The mean cumulative net percent CO₂evolved (percent biodegradation) from the aqueous test medium fortified with the test item at 10 mg C/L was 46.13% on day 56. The toxicity control produced a cumulative net percent CO₂of 50.60% (day 13) within 14 days, demonstrating that the test substance is not toxic to the inoculum as defined by OECD Guideline 301, Method B (i.e., <25% on day 14 is considered toxic).

The cumulative net percent CO₂evolved from the procedural control was 62.37% of theoretical by day 14, thus meeting the “pass” criteria of the test (reaching 60% or greater CO₂evolution by day 14). This rapid biodegradation of sodium benzoate confirmed the presence of an active microbial population and system integrity.

The difference between the replicates at the plateau and at test termination (i.e., day 56) did not exceed 20% variation.

The inorganic carbon content of the test substance vessels in the mineral medium at the beginning of the test was determined to be <5% of the total carbon.
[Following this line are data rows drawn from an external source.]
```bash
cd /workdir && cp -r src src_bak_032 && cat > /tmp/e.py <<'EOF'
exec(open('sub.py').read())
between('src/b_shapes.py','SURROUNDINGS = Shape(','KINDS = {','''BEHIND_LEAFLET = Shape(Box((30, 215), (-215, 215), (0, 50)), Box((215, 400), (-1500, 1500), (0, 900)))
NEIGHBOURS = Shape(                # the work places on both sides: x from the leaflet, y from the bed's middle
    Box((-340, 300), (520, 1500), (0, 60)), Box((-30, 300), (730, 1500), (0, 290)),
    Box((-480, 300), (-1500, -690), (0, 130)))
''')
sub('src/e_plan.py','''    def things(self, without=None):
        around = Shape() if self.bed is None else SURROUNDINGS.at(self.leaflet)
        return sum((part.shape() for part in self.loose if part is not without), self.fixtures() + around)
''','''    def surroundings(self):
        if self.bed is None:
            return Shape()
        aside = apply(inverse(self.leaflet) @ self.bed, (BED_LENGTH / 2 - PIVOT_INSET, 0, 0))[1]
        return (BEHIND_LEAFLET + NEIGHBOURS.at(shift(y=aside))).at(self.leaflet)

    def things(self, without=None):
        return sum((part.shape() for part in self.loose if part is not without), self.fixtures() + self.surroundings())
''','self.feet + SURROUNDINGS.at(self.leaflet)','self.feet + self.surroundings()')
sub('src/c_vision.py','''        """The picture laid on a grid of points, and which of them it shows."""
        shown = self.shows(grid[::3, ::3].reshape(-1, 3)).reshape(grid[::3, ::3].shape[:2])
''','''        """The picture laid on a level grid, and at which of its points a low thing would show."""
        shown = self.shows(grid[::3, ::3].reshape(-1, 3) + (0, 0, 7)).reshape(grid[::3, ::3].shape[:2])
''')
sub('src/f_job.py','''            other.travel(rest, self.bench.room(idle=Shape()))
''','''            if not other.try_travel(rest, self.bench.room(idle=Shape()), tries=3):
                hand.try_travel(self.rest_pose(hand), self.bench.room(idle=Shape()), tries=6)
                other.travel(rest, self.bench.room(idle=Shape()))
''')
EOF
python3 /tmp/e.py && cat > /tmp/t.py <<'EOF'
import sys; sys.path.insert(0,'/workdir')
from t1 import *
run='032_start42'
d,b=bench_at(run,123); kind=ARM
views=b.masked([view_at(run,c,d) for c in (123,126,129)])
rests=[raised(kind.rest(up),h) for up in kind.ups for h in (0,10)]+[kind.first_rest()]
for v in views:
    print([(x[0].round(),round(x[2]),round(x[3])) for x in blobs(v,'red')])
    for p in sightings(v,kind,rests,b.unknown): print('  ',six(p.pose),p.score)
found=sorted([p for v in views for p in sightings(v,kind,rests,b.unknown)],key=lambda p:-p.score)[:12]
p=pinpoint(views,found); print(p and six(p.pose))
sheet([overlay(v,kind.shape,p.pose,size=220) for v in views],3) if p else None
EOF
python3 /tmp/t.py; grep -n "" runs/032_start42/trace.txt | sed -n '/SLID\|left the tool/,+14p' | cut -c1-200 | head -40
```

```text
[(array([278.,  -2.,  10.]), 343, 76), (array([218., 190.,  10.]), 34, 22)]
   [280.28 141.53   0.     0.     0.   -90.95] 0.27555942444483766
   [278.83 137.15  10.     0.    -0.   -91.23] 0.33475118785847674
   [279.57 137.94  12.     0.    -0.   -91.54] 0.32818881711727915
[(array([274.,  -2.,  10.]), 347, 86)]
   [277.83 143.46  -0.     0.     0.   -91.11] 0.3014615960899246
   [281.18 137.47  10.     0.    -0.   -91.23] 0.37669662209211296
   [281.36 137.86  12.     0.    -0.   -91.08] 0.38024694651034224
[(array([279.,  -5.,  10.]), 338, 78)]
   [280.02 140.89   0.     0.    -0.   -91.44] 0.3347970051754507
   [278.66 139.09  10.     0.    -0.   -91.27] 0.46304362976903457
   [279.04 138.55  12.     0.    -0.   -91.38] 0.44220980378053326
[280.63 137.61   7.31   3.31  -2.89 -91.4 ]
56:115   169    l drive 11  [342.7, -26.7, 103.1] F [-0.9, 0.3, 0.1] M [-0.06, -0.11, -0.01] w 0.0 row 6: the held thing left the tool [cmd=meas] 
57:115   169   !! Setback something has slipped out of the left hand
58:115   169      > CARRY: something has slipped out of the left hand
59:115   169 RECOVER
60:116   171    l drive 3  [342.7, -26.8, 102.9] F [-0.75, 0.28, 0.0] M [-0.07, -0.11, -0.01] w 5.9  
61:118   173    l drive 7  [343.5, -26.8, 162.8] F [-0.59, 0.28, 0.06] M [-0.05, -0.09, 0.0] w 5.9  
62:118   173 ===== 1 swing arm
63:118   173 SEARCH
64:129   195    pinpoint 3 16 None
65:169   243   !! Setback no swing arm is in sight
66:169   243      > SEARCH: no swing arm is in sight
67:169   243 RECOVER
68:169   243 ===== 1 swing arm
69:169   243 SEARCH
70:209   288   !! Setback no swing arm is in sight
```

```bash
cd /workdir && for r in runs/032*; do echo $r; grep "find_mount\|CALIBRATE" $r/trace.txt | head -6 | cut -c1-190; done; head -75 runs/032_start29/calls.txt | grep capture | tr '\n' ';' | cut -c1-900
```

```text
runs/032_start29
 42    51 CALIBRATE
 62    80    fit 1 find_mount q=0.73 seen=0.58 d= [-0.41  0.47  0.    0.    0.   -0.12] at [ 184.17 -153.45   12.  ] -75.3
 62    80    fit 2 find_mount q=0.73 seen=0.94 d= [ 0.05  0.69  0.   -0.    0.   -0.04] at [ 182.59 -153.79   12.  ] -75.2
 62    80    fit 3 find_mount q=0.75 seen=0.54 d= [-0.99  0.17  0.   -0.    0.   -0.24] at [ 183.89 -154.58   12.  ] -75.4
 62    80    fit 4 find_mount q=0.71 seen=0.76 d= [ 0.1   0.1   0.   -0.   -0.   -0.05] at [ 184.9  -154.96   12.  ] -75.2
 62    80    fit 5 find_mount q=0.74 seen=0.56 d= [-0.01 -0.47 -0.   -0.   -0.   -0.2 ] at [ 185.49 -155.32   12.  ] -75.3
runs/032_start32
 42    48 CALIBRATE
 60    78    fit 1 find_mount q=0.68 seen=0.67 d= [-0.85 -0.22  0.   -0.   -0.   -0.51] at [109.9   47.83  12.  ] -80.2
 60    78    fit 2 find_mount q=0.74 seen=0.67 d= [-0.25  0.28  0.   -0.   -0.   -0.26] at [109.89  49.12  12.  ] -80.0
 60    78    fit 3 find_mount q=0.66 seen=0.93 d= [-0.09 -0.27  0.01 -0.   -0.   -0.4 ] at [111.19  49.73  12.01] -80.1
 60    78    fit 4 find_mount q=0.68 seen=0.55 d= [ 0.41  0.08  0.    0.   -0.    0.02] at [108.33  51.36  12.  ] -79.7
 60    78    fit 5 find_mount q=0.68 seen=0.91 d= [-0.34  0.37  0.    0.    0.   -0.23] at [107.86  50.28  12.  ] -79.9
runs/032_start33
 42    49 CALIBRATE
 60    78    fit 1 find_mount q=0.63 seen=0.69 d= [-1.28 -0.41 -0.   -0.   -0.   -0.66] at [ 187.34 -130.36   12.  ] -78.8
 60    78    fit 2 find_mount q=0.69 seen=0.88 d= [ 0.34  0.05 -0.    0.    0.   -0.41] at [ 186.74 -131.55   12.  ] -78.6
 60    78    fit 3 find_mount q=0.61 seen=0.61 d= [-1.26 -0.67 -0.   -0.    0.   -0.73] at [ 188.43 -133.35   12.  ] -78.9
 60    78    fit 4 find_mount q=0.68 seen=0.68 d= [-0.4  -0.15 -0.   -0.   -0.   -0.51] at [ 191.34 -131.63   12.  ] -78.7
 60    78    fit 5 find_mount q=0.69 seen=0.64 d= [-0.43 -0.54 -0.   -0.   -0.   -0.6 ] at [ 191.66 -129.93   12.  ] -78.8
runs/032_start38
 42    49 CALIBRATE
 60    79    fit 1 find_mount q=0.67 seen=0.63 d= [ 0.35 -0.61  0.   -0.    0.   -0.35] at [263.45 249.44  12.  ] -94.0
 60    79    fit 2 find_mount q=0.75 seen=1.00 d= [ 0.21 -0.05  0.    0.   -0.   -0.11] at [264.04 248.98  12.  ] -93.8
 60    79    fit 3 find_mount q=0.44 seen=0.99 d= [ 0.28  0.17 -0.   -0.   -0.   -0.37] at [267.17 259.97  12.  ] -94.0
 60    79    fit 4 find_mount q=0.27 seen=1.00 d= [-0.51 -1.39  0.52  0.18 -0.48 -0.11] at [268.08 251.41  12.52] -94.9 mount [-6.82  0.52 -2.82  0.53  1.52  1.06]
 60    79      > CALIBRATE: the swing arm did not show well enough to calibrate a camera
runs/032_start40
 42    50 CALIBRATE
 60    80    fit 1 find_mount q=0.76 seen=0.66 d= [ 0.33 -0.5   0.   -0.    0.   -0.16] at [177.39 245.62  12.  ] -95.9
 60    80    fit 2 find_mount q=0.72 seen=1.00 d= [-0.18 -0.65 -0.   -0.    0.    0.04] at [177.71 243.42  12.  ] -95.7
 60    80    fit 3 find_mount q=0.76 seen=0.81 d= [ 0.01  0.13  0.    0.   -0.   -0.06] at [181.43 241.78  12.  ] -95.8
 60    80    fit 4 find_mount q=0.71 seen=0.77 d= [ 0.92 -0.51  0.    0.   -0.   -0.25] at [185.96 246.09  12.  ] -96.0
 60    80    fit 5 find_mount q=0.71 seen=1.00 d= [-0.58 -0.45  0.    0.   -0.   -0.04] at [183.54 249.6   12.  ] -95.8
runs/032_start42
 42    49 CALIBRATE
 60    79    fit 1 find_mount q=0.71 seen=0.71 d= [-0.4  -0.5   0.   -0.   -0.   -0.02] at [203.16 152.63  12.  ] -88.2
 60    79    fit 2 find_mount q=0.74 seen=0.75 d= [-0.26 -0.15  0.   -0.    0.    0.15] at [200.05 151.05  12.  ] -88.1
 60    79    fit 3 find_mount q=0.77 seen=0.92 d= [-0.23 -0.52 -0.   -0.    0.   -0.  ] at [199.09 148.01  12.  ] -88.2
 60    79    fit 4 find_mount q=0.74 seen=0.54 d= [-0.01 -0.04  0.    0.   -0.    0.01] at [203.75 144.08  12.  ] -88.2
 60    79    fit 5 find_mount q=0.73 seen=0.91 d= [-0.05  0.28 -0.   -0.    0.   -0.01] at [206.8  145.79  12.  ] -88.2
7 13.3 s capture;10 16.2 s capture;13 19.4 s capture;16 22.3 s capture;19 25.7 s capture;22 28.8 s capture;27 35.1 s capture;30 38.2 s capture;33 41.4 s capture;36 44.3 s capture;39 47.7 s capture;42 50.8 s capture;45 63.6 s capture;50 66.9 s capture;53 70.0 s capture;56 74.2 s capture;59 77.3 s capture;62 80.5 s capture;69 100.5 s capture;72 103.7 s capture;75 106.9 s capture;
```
The control blanks did not exceed 30 mg evolved CO₂per liter.

Conclusion at Day 56 :

Based on the extent of CO₂evolution during this study, the test substance cannot be classified as readily biodegradable by the criteria set forth in OECD Guideline 301, Method B since it did notachieve 60% CO₂evolution within a 10-day window of reaching 10% biodegradation. However, CO₂evolution reached an average value of 46% by the end of the extended test. This is a significant amount of mineralization and indicates that the test substance would not be persistent in the environment.